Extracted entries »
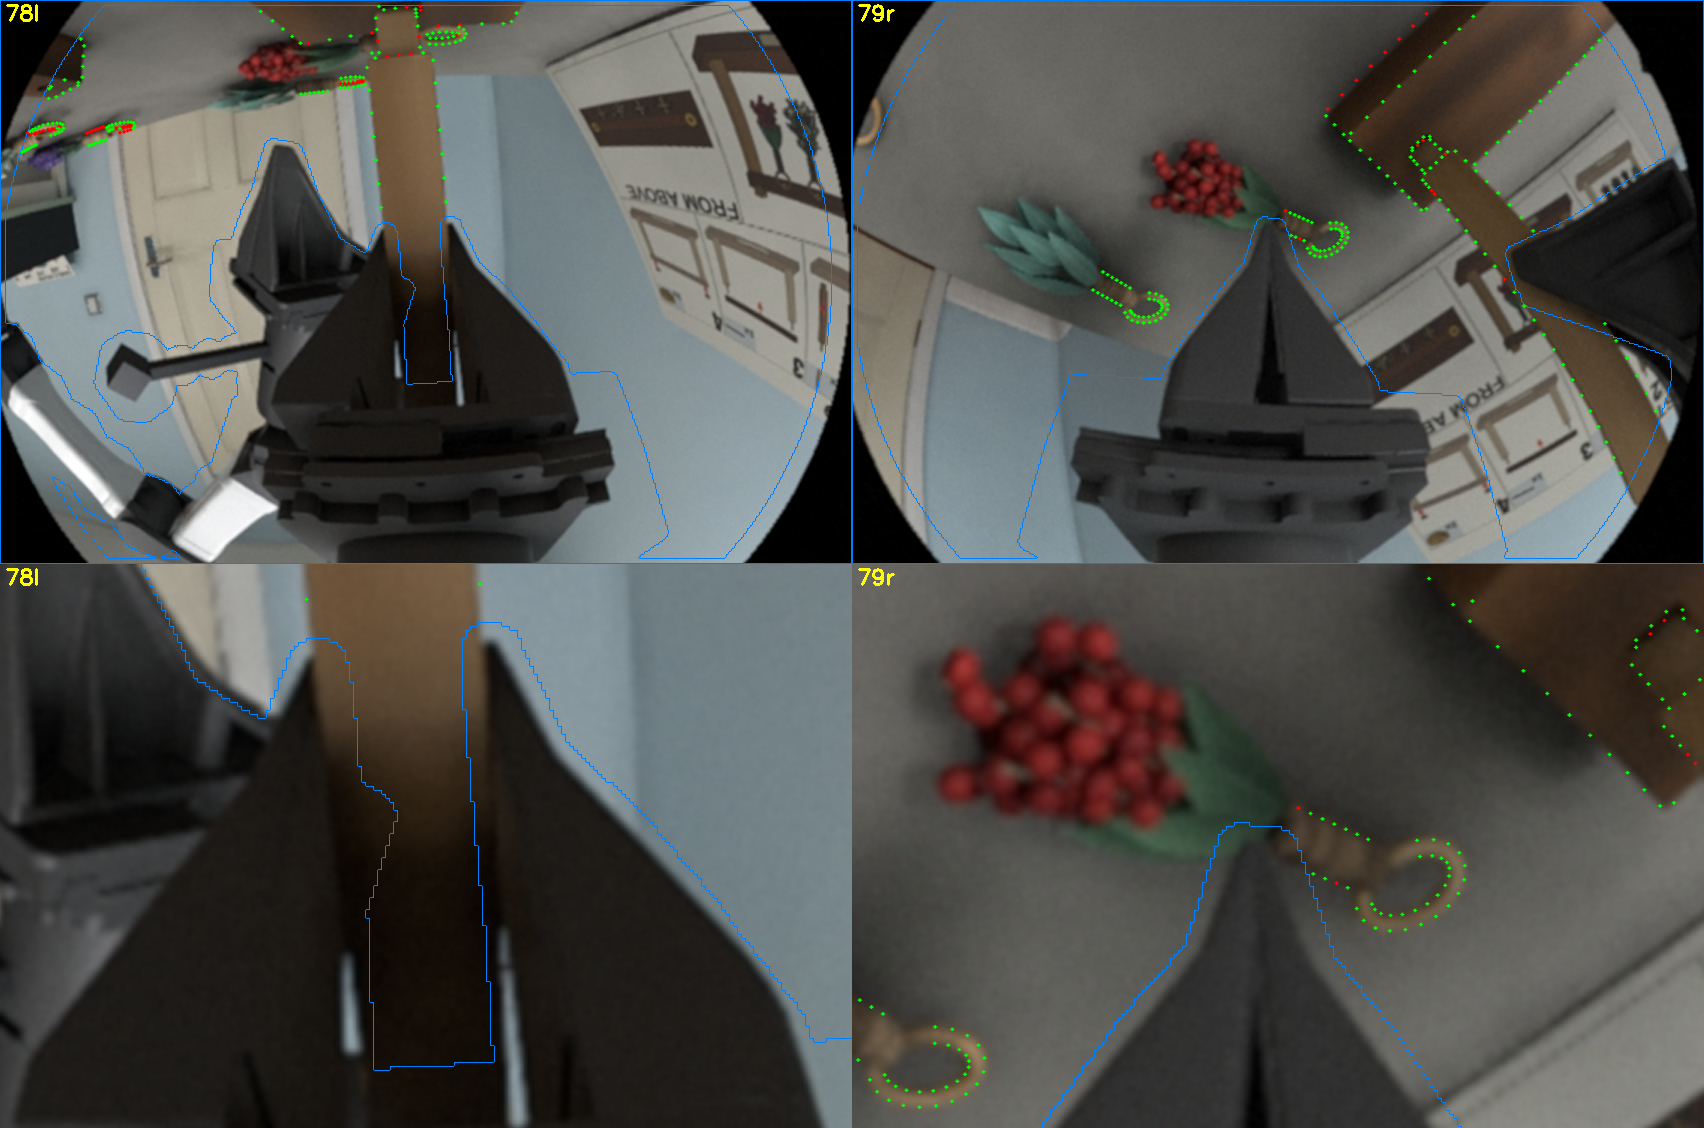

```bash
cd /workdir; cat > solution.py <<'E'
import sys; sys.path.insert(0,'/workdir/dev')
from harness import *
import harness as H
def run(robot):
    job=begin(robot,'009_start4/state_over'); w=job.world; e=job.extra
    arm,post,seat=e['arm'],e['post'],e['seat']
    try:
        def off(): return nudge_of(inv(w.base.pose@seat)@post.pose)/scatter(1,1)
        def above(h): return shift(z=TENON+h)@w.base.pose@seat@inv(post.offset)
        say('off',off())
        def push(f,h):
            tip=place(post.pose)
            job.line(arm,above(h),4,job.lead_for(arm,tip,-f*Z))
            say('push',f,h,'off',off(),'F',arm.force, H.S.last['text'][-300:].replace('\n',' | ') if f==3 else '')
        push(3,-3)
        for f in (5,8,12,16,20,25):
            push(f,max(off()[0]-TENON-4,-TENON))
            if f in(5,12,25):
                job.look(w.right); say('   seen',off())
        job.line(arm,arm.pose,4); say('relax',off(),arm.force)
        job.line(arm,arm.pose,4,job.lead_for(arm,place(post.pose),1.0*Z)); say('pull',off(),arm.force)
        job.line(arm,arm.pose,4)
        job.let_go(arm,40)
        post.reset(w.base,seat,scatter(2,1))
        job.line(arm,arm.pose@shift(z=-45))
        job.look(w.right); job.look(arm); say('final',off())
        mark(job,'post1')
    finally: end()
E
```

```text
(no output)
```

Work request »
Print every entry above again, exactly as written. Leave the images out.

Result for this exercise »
```bash
cd /workdir; cat > solution.py <<'E'
import sys; sys.path.insert(0,'/workdir/dev')
from harness import *
import harness as H
def run(robot):
    job=begin(robot,'009_start4/state_over'); w=job.world; e=job.extra
    arm,post,seat=e['arm'],e['post'],e['seat']
    try:
        def off(): return nudge_of(inv(w.base.pose@seat)@post.pose)/scatter(1,1)
        def above(h): return shift(z=TENON+h)@w.base.pose@seat@inv(post.offset)
        say('off',off())
        def push(f,h):
            tip=place(post.pose)
            job.line(arm,above(h),4,job.lead_for(arm,tip,-f*Z))
            say('push',f,h,'off',off(),'F',arm.force, H.S.last['text'][-300:].replace('\n',' | ') if f==3 else '')
        push(3,-3)
        for f in (5,8,12,16,20,25):
            push(f,max(off()[0]-TENON-4,-TENON))
            if f in(5,12,25):
                job.look(w.right); say('   seen',off())
        job.line(arm,arm.pose,4); say('relax',off(),arm.force)
        job.line(arm,arm.pose,4,job.lead_for(arm,place(post.pose),1.0*Z)); say('pull',off(),arm.force)
        job.line(arm,arm.pose,4)
        job.let_go(arm,40)
        post.reset(w.base,seat,scatter(2,1))
        job.line(arm,arm.pose@shift(z=-45))
        job.look(w.right); job.look(arm); say('final',off())
        mark(job,'post1')
    finally: end()
E
```

```text
(no output)
```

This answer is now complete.